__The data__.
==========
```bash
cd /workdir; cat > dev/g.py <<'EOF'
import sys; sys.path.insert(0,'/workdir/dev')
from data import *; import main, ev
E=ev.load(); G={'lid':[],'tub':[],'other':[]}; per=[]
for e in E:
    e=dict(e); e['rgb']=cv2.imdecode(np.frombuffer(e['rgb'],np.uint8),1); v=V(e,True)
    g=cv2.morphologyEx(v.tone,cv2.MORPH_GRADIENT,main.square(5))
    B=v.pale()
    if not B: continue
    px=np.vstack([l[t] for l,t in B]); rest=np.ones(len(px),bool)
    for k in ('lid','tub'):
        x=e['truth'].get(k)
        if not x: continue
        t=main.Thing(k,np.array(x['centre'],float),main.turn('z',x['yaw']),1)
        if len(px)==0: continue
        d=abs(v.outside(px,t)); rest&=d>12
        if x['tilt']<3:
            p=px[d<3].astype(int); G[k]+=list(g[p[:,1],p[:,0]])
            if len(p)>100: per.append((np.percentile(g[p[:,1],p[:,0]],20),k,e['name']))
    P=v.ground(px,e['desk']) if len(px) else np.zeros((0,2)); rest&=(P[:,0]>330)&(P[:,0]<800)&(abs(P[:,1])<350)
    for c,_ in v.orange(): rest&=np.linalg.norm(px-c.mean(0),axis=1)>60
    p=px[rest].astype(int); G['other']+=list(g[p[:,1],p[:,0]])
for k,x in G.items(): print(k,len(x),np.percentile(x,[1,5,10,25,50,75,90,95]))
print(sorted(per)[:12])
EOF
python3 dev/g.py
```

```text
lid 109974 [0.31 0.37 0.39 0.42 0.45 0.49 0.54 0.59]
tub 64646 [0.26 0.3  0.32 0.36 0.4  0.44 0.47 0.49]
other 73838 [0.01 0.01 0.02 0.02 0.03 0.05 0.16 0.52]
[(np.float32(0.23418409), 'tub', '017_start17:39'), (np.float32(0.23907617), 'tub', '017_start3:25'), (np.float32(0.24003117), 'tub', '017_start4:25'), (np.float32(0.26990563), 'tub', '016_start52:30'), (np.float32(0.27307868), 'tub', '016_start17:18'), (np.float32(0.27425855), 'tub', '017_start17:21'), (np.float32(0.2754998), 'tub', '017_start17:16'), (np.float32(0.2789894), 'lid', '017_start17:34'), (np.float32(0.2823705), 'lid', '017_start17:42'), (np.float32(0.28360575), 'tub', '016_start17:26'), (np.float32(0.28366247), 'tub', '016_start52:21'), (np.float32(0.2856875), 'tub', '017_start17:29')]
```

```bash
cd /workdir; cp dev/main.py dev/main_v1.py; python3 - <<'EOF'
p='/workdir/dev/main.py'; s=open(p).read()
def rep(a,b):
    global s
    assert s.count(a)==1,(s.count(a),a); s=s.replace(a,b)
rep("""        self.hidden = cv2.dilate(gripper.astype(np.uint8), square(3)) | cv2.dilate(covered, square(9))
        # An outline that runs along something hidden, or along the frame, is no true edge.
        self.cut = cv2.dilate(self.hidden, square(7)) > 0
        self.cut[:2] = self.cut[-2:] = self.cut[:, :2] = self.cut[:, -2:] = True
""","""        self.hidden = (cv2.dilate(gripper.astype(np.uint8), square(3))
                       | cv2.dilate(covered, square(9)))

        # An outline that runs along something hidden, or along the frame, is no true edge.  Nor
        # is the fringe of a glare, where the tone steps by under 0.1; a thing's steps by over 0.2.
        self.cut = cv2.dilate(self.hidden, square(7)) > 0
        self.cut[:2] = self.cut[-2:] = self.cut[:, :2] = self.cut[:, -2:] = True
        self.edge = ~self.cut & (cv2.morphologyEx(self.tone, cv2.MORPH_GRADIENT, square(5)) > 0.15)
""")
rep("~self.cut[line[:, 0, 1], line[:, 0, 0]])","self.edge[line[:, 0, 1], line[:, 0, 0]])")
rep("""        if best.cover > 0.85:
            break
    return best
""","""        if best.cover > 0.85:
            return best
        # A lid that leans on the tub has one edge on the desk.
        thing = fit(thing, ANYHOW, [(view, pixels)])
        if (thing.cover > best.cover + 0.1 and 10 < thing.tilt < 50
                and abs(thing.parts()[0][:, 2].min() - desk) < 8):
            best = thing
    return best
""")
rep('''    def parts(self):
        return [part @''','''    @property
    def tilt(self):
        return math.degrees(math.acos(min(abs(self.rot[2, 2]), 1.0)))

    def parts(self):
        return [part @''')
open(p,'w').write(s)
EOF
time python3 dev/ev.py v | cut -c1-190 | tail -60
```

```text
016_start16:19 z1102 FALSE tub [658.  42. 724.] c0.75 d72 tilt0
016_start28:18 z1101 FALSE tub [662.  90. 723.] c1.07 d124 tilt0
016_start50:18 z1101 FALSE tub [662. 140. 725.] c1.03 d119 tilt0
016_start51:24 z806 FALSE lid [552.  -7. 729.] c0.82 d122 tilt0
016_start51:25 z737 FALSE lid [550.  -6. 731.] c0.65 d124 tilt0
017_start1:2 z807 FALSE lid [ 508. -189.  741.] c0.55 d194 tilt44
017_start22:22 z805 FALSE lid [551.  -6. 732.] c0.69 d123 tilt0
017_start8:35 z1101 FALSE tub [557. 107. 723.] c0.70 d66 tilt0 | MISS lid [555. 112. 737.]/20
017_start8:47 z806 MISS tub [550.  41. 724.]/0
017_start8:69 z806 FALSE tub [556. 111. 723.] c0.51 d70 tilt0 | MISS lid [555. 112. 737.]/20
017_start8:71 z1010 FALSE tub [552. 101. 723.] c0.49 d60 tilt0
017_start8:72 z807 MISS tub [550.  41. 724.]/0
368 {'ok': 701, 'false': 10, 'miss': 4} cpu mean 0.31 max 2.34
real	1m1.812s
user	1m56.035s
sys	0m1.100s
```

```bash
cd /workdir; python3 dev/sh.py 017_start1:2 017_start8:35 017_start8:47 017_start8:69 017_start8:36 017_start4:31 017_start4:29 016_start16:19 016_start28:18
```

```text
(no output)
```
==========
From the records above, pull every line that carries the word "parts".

                and abs(thing.parts()[0][:, 2].min() - desk) < 8):
rep('''    def parts(self):
    def parts(self):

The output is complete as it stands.